In fact, I dislike it so much, on a comfortable day when I don't anticipate getting sweaty or dirty as I work outside, I sometimes forego the bug spray - just so I don't have to take a second shower.  I take my chances with the mosquitos, and almost always regret it.  Mosquito bites that turn into painful welts aren't pretty, and they are maddeningly distracting for three or four days.  The whole situation - painful welts, valiantly resisting scratching - it's pure misery.  And ridiculous.  And probably not even smart.  But I repeat this scenario over and over again.  All because I don't want to take a second shower.



I probably have a whole blog post inside me about how much I can drag my feet like an eight year-old over taking a shower - let alone two showers in one day.

But that's a post for another day - or probably not. Today, inspired by Billie Jo, I just wanted to write something I don't know that I say very often.   

One of the things I appreciate about gardening is that it gets this seriously heat-averse gal outside in the most miserably hot temperatures, when my natural bent is to stay inside where it is cool and mosquito free.  It's been a lot warmer here than normal since March, but our truly miserable heat is expected come July, August and September.  The early part of October can even be hot here, though the humidity seems to lessen by then, making the heat more tolerable.  And the promise of the first frost and falling leaves makes October's hot days kind of nostalgic feeling.

When our boys were young, I'd take them to the public pool at least a couple of times a week during the hot summer; in one town we lived, we'd visit a nearby lake.  On days we didn't go to the pool or lake, we might pull out the sprinkler, or fill up water balloons.  Oh, and water guns - those were a favorite, I'm now remembering.  It seems to me that we all enjoyed summer.

When the boys got older, and going to a crowded public pool ceased to be as much fun, I think that's when a dislike of summer started to settle into me.  Summer became something to endure.  That's been my attitude for years now.  And I've always felt kind of bad about it.  To dislike a season that is responsible for providing much of the world's sustenance seems pretty ungrateful.


I don't know how long we'll live in this place that has a nice garden spot, asparagus and strawberry patches, and a couple of fruit trees.  We may live here longer than either of us has the strength or desire to garden.  I don't know the future.  I only have today.  And today, as much as I dislike getting all sweaty, or using bug spray, and taking more than one shower in a day, I'm realizing one of the great benefits gardening is to me, is that it gets me outside - pretty much every day.  And the biggest surprise is it also has made me not dislike summer quite so much.


When the temps here get to be 90 for a stretch of time, and it hasn't rained in over a month, I may still complain.
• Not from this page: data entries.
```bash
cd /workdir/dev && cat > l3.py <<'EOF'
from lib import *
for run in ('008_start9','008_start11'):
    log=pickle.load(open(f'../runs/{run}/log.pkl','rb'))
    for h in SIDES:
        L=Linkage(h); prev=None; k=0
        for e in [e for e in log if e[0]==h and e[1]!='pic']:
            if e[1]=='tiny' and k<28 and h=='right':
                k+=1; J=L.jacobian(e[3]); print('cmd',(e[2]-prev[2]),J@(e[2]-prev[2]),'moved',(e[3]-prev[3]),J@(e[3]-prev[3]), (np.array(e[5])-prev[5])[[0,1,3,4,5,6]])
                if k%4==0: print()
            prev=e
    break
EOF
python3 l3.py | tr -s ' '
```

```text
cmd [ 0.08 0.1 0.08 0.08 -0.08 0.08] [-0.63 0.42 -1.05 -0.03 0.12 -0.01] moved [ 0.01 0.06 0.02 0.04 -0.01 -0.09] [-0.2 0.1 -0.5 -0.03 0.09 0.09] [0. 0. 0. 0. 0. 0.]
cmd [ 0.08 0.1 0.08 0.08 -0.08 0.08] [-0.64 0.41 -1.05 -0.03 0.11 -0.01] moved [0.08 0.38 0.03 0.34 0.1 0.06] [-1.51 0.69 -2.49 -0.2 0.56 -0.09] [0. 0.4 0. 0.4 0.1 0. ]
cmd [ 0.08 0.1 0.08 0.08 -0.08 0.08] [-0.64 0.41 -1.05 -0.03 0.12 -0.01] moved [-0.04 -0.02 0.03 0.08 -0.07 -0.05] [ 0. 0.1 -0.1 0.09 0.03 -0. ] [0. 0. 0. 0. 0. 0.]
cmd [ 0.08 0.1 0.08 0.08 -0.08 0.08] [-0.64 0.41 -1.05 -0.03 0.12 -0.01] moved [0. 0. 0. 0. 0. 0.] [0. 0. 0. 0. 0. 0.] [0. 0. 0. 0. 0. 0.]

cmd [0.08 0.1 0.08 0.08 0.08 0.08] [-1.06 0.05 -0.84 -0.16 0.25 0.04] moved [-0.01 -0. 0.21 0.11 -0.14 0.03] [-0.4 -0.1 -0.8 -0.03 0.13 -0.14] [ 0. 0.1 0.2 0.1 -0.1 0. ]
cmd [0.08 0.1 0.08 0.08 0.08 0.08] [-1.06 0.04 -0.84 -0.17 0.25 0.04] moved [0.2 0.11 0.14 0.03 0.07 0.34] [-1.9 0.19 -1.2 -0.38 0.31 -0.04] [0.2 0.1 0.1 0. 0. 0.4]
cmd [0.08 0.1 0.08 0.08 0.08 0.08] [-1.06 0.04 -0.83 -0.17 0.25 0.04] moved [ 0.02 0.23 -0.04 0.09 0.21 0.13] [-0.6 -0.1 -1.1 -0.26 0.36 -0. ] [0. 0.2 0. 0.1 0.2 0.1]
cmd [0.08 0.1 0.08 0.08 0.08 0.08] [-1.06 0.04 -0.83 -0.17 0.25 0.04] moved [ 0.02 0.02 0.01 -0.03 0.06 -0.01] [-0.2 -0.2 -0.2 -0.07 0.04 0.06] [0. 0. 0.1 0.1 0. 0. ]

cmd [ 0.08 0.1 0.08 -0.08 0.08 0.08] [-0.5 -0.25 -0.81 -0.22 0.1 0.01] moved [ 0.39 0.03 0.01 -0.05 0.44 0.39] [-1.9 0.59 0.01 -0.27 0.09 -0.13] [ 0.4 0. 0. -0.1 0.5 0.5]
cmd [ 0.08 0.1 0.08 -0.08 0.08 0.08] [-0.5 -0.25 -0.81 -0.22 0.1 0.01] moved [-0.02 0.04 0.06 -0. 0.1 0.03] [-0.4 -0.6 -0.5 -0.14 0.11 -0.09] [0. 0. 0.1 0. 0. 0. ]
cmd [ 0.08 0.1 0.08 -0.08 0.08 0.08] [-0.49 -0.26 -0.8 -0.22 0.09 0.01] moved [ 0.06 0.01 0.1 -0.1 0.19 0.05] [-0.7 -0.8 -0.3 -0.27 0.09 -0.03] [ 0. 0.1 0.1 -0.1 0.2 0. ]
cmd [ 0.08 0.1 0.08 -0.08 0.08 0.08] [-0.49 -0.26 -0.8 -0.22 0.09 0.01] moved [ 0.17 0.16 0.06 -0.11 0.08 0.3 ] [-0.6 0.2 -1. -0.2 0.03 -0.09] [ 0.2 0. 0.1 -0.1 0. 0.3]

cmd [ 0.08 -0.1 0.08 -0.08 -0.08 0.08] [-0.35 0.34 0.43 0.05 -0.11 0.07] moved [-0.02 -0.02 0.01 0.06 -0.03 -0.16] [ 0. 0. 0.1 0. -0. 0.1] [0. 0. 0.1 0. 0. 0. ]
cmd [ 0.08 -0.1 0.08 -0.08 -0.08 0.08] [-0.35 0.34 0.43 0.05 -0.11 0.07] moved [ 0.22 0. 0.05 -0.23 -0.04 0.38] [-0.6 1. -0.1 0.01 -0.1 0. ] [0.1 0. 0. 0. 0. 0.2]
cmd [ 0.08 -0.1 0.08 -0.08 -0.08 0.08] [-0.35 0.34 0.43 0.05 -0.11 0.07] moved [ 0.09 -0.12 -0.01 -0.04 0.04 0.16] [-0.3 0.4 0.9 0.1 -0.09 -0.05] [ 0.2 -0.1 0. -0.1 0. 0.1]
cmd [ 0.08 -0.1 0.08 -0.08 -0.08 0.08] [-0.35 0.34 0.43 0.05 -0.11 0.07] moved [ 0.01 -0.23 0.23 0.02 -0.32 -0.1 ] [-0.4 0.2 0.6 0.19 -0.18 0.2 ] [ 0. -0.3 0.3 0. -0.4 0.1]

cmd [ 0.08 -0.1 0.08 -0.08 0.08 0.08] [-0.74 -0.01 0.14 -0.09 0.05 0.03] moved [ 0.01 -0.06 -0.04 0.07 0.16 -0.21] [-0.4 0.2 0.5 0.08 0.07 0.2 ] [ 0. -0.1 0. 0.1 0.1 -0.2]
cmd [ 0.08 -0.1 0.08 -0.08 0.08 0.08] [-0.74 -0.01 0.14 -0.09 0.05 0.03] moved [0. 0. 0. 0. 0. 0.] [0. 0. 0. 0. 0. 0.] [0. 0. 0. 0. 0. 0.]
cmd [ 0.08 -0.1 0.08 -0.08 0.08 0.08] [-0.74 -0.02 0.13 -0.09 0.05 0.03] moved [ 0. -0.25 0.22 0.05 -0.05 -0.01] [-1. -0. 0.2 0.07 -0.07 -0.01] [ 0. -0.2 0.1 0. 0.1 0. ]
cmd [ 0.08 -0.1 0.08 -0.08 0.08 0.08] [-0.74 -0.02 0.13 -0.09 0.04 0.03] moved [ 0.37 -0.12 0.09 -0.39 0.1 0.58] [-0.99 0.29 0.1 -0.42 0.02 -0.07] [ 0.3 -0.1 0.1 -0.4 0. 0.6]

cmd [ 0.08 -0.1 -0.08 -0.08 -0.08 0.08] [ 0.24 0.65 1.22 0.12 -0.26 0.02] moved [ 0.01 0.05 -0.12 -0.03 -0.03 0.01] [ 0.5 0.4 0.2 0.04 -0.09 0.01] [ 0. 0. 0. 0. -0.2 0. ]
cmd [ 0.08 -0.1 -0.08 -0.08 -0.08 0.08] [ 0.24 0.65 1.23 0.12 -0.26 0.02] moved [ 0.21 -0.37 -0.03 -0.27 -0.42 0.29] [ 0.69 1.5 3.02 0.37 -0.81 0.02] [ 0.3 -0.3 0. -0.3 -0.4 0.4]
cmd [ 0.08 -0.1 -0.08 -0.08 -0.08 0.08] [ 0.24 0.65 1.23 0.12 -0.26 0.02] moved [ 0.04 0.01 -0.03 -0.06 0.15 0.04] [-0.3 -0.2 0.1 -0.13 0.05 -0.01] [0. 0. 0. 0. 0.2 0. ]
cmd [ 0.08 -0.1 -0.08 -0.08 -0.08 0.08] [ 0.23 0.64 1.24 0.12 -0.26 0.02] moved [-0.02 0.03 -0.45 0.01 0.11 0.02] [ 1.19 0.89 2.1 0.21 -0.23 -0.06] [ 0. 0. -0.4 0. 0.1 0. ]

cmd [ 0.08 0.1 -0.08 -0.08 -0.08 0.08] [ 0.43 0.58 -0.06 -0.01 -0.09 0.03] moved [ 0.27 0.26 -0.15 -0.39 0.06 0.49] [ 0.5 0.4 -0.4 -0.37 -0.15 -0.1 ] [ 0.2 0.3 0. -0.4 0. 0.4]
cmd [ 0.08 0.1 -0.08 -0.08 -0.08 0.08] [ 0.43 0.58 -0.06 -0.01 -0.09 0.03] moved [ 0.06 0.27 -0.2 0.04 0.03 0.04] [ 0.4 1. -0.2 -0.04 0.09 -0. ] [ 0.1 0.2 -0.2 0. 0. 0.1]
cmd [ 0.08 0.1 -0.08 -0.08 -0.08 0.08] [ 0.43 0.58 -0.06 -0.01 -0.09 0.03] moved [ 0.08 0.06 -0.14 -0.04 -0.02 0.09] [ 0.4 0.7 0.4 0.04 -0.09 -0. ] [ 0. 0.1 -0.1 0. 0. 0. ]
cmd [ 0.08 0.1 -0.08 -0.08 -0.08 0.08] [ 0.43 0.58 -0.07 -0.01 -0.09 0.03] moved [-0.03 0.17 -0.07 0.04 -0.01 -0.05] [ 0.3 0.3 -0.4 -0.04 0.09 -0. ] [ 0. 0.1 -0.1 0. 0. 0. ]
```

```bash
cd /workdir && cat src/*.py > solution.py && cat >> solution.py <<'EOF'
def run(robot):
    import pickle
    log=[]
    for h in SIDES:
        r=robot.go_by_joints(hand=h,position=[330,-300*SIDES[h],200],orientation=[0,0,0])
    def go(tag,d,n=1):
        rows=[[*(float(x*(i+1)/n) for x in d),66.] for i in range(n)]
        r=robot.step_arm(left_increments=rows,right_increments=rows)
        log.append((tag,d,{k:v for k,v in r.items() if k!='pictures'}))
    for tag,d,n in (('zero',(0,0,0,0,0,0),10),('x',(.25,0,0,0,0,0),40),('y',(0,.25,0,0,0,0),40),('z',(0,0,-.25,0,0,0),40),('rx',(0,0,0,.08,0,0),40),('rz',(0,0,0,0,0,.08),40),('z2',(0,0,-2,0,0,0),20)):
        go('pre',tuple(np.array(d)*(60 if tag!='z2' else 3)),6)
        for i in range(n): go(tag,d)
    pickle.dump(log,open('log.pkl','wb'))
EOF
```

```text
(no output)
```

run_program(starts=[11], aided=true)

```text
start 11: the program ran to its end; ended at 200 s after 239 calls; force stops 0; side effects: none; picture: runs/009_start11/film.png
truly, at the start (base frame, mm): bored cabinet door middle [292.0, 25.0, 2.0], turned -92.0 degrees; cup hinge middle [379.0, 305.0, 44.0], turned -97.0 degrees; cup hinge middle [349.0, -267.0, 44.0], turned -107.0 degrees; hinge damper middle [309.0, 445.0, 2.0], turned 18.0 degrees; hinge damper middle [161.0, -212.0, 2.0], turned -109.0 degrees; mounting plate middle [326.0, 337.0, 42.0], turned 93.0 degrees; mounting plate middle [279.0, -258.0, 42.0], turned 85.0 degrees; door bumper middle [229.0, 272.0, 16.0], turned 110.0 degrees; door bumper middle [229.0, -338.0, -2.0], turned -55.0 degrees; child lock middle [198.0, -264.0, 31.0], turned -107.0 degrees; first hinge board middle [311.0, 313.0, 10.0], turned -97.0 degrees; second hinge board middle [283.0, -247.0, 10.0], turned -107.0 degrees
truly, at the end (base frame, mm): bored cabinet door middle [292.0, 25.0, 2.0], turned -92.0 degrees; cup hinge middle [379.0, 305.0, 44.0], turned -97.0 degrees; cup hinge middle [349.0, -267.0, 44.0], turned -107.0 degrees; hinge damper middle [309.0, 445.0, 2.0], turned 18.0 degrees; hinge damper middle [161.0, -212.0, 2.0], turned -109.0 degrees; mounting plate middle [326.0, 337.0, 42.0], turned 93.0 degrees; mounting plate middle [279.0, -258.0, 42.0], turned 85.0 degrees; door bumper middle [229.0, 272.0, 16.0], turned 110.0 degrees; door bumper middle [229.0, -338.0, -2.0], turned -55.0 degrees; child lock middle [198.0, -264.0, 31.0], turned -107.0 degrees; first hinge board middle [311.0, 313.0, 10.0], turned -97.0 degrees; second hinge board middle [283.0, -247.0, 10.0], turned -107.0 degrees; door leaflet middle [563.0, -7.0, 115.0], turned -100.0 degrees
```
A
sk me to travel south between the middle of June and the middle of October, and I'll probably groan.  And, if I absolutely have to attend an outdoor event on a hot, humid day (or evening), I'll consider it something to endure.  Yeah...  I don't think I've fully embraced summer and all its sweaty heat, but I don't seem to hate it (so much) anymore. For that, I am grateful.

And sometimes...  like today...  we get treated to a pop up rain storm that totally refreshes everything, cools things off.   In the spring, these showers are expected from time to time. In the summer, a shower like this feels like a gift.